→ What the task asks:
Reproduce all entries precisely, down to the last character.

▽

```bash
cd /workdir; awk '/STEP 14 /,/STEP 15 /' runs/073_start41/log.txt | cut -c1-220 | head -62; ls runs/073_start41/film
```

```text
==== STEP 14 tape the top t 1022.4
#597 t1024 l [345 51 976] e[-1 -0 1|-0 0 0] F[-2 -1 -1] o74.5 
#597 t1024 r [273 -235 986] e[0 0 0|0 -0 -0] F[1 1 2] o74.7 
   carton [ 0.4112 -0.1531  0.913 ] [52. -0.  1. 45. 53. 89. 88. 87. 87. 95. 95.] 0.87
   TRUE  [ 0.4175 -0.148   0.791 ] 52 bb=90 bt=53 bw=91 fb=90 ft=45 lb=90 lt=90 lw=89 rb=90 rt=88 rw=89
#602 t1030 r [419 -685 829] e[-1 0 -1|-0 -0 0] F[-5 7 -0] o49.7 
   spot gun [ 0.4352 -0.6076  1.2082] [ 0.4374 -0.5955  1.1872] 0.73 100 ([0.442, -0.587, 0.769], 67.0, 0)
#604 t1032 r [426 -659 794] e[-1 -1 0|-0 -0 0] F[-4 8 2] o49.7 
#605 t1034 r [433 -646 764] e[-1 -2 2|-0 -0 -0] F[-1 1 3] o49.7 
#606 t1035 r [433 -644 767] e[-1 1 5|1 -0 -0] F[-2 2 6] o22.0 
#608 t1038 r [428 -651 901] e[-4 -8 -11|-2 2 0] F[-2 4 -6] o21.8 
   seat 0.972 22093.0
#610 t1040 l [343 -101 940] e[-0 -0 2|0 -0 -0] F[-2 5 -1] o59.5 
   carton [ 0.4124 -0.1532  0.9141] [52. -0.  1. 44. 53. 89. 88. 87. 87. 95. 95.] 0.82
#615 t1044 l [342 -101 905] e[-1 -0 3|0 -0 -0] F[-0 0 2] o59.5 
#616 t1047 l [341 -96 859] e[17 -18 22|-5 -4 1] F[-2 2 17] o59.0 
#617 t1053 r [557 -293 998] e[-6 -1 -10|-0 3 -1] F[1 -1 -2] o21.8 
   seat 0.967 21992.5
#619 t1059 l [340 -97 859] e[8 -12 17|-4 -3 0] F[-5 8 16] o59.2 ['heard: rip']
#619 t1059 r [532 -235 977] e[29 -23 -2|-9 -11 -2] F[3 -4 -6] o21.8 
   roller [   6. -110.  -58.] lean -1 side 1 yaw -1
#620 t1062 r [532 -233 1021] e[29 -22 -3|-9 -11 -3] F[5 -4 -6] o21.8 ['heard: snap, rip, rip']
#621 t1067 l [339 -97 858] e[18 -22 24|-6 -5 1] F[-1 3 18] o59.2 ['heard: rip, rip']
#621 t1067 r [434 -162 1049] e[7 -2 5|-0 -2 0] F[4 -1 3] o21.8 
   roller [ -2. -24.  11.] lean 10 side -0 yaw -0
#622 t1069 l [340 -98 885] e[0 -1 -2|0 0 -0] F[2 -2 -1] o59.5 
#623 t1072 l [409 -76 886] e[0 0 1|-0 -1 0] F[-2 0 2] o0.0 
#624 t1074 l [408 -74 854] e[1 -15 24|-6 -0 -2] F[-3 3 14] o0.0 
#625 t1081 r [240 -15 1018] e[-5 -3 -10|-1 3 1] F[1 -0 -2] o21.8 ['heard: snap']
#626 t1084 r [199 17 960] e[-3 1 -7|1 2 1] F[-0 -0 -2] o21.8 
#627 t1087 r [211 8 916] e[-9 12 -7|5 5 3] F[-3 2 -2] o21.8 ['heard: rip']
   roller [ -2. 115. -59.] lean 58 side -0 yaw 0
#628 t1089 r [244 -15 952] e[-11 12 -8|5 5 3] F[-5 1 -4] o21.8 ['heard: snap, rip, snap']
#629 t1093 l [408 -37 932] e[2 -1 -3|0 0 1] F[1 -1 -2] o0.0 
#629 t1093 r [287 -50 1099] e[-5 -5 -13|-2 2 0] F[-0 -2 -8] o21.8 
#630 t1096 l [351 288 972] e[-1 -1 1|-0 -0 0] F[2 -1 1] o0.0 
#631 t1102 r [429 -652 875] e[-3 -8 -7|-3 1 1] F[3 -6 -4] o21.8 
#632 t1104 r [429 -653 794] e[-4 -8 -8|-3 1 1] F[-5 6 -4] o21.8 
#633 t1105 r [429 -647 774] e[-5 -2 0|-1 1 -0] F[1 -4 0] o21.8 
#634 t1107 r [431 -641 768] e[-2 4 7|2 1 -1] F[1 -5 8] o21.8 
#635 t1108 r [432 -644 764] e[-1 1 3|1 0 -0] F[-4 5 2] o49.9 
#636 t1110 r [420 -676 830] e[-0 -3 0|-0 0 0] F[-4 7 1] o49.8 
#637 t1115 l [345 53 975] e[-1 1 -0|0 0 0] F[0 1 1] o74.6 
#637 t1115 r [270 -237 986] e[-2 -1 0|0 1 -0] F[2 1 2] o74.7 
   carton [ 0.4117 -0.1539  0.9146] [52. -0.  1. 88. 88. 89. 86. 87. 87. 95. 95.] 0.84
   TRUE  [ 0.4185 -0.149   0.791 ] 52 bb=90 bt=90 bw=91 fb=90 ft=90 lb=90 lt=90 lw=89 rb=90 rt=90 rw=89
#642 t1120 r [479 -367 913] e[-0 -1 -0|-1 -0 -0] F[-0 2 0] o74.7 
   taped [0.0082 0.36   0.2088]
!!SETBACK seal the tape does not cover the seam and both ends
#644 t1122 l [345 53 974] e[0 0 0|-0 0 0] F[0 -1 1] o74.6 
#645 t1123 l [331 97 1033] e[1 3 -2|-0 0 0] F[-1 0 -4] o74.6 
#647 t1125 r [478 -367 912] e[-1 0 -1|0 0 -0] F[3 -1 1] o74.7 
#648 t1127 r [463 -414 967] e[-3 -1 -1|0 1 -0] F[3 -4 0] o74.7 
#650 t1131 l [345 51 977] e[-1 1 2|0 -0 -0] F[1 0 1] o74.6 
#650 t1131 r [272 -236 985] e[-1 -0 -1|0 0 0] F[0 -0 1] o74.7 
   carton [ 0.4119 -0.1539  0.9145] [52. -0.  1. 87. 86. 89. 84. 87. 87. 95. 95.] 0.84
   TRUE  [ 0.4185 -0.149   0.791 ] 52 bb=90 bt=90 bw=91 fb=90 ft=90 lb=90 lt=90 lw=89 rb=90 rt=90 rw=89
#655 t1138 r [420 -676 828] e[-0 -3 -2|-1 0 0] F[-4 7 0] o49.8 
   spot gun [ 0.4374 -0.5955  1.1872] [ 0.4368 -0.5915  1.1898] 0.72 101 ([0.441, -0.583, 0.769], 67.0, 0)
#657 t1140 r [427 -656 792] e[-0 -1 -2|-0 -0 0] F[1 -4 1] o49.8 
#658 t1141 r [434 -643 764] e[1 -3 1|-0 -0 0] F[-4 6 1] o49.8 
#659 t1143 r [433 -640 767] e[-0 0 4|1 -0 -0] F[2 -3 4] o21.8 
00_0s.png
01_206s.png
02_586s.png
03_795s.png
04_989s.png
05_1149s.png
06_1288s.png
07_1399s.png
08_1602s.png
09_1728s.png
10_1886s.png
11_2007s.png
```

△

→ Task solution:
```bash
cd /workdir; awk '/STEP 14 /,/STEP 15 /' runs/073_start41/log.txt | cut -c1-220 | head -62; ls runs/073_start41/film
```

```text
==== STEP 14 tape the top t 1022.4
#597 t1024 l [345 51 976] e[-1 -0 1|-0 0 0] F[-2 -1 -1] o74.5 
#597 t1024 r [273 -235 986] e[0 0 0|0 -0 -0] F[1 1 2] o74.7 
   carton [ 0.4112 -0.1531  0.913 ] [52. -0.  1. 45. 53. 89. 88. 87. 87. 95. 95.] 0.87
   TRUE  [ 0.4175 -0.148   0.791 ] 52 bb=90 bt=53 bw=91 fb=90 ft=45 lb=90 lt=90 lw=89 rb=90 rt=88 rw=89
#602 t1030 r [419 -685 829] e[-1 0 -1|-0 -0 0] F[-5 7 -0] o49.7 
   spot gun [ 0.4352 -0.6076  1.2082] [ 0.4374 -0.5955  1.1872] 0.73 100 ([0.442, -0.587, 0.769], 67.0, 0)
#604 t1032 r [426 -659 794] e[-1 -1 0|-0 -0 0] F[-4 8 2] o49.7 
#605 t1034 r [433 -646 764] e[-1 -2 2|-0 -0 -0] F[-1 1 3] o49.7 
#606 t1035 r [433 -644 767] e[-1 1 5|1 -0 -0] F[-2 2 6] o22.0 
#608 t1038 r [428 -651 901] e[-4 -8 -11|-2 2 0] F[-2 4 -6] o21.8 
   seat 0.972 22093.0
#610 t1040 l [343 -101 940] e[-0 -0 2|0 -0 -0] F[-2 5 -1] o59.5 
   carton [ 0.4124 -0.1532  0.9141] [52. -0.  1. 44. 53. 89. 88. 87. 87. 95. 95.] 0.82
#615 t1044 l [342 -101 905] e[-1 -0 3|0 -0 -0] F[-0 0 2] o59.5 
#616 t1047 l [341 -96 859] e[17 -18 22|-5 -4 1] F[-2 2 17] o59.0 
#617 t1053 r [557 -293 998] e[-6 -1 -10|-0 3 -1] F[1 -1 -2] o21.8 
   seat 0.967 21992.5
#619 t1059 l [340 -97 859] e[8 -12 17|-4 -3 0] F[-5 8 16] o59.2 ['heard: rip']
#619 t1059 r [532 -235 977] e[29 -23 -2|-9 -11 -2] F[3 -4 -6] o21.8 
   roller [   6. -110.  -58.] lean -1 side 1 yaw -1
#620 t1062 r [532 -233 1021] e[29 -22 -3|-9 -11 -3] F[5 -4 -6] o21.8 ['heard: snap, rip, rip']
#621 t1067 l [339 -97 858] e[18 -22 24|-6 -5 1] F[-1 3 18] o59.2 ['heard: rip, rip']
#621 t1067 r [434 -162 1049] e[7 -2 5|-0 -2 0] F[4 -1 3] o21.8 
   roller [ -2. -24.  11.] lean 10 side -0 yaw -0
#622 t1069 l [340 -98 885] e[0 -1 -2|0 0 -0] F[2 -2 -1] o59.5 
#623 t1072 l [409 -76 886] e[0 0 1|-0 -1 0] F[-2 0 2] o0.0 
#624 t1074 l [408 -74 854] e[1 -15 24|-6 -0 -2] F[-3 3 14] o0.0 
#625 t1081 r [240 -15 1018] e[-5 -3 -10|-1 3 1] F[1 -0 -2] o21.8 ['heard: snap']
#626 t1084 r [199 17 960] e[-3 1 -7|1 2 1] F[-0 -0 -2] o21.8 
#627 t1087 r [211 8 916] e[-9 12 -7|5 5 3] F[-3 2 -2] o21.8 ['heard: rip']
   roller [ -2. 115. -59.] lean 58 side -0 yaw 0
#628 t1089 r [244 -15 952] e[-11 12 -8|5 5 3] F[-5 1 -4] o21.8 ['heard: snap, rip, snap']
#629 t1093 l [408 -37 932] e[2 -1 -3|0 0 1] F[1 -1 -2] o0.0 
#629 t1093 r [287 -50 1099] e[-5 -5 -13|-2 2 0] F[-0 -2 -8] o21.8 
#630 t1096 l [351 288 972] e[-1 -1 1|-0 -0 0] F[2 -1 1] o0.0 
#631 t1102 r [429 -652 875] e[-3 -8 -7|-3 1 1] F[3 -6 -4] o21.8 
#632 t1104 r [429 -653 794] e[-4 -8 -8|-3 1 1] F[-5 6 -4] o21.8 
#633 t1105 r [429 -647 774] e[-5 -2 0|-1 1 -0] F[1 -4 0] o21.8 
#634 t1107 r [431 -641 768] e[-2 4 7|2 1 -1] F[1 -5 8] o21.8 
#635 t1108 r [432 -644 764] e[-1 1 3|1 0 -0] F[-4 5 2] o49.9 
#636 t1110 r [420 -676 830] e[-0 -3 0|-0 0 0] F[-4 7 1] o49.8 
#637 t1115 l [345 53 975] e[-1 1 -0|0 0 0] F[0 1 1] o74.6 
#637 t1115 r [270 -237 986] e[-2 -1 0|0 1 -0] F[2 1 2] o74.7 
   carton [ 0.4117 -0.1539  0.9146] [52. -0.  1. 88. 88. 89. 86. 87. 87. 95. 95.] 0.84
   TRUE  [ 0.4185 -0.149   0.791 ] 52 bb=90 bt=90 bw=91 fb=90 ft=90 lb=90 lt=90 lw=89 rb=90 rt=90 rw=89
#642 t1120 r [479 -367 913] e[-0 -1 -0|-1 -0 -0] F[-0 2 0] o74.7 
   taped [0.0082 0.36   0.2088]
!!SETBACK seal the tape does not cover the seam and both ends
#644 t1122 l [345 53 974] e[0 0 0|-0 0 0] F[0 -1 1] o74.6 
#645 t1123 l [331 97 1033] e[1 3 -2|-0 0 0] F[-1 0 -4] o74.6 
#647 t1125 r [478 -367 912] e[-1 0 -1|0 0 -0] F[3 -1 1] o74.7 
#648 t1127 r [463 -414 967] e[-3 -1 -1|0 1 -0] F[3 -4 0] o74.7 
#650 t1131 l [345 51 977] e[-1 1 2|0 -0 -0] F[1 0 1] o74.6 
#650 t1131 r [272 -236 985] e[-1 -0 -1|0 0 0] F[0 -0 1] o74.7 
   carton [ 0.4119 -0.1539  0.9145] [52. -0.  1. 87. 86. 89. 84. 87. 87. 95. 95.] 0.84
   TRUE  [ 0.4185 -0.149   0.791 ] 52 bb=90 bt=90 bw=91 fb=90 ft=90 lb=90 lt=90 lw=89 rb=90 rt=90 rw=89
#655 t1138 r [420 -676 828] e[-0 -3 -2|-1 0 0] F[-4 7 0] o49.8 
   spot gun [ 0.4374 -0.5955  1.1872] [ 0.4368 -0.5915  1.1898] 0.72 101 ([0.441, -0.583, 0.769], 67.0, 0)
#657 t1140 r [427 -656 792] e[-0 -1 -2|-0 -0 0] F[1 -4 1] o49.8 
#658 t1141 r [434 -643 764] e[1 -3 1|-0 -0 0] F[-4 6 1] o49.8 
#659 t1143 r [433 -640 767] e[-0 0 4|1 -0 -0] F[2 -3 4] o21.8 
00_0s.png
01_206s.png
02_586s.png
03_795s.png
04_989s.png
05_1149s.png
06_1288s.png
07_1399s.png
08_1602s.png
09_1728s.png
10_1886s.png
11_2007s.png
```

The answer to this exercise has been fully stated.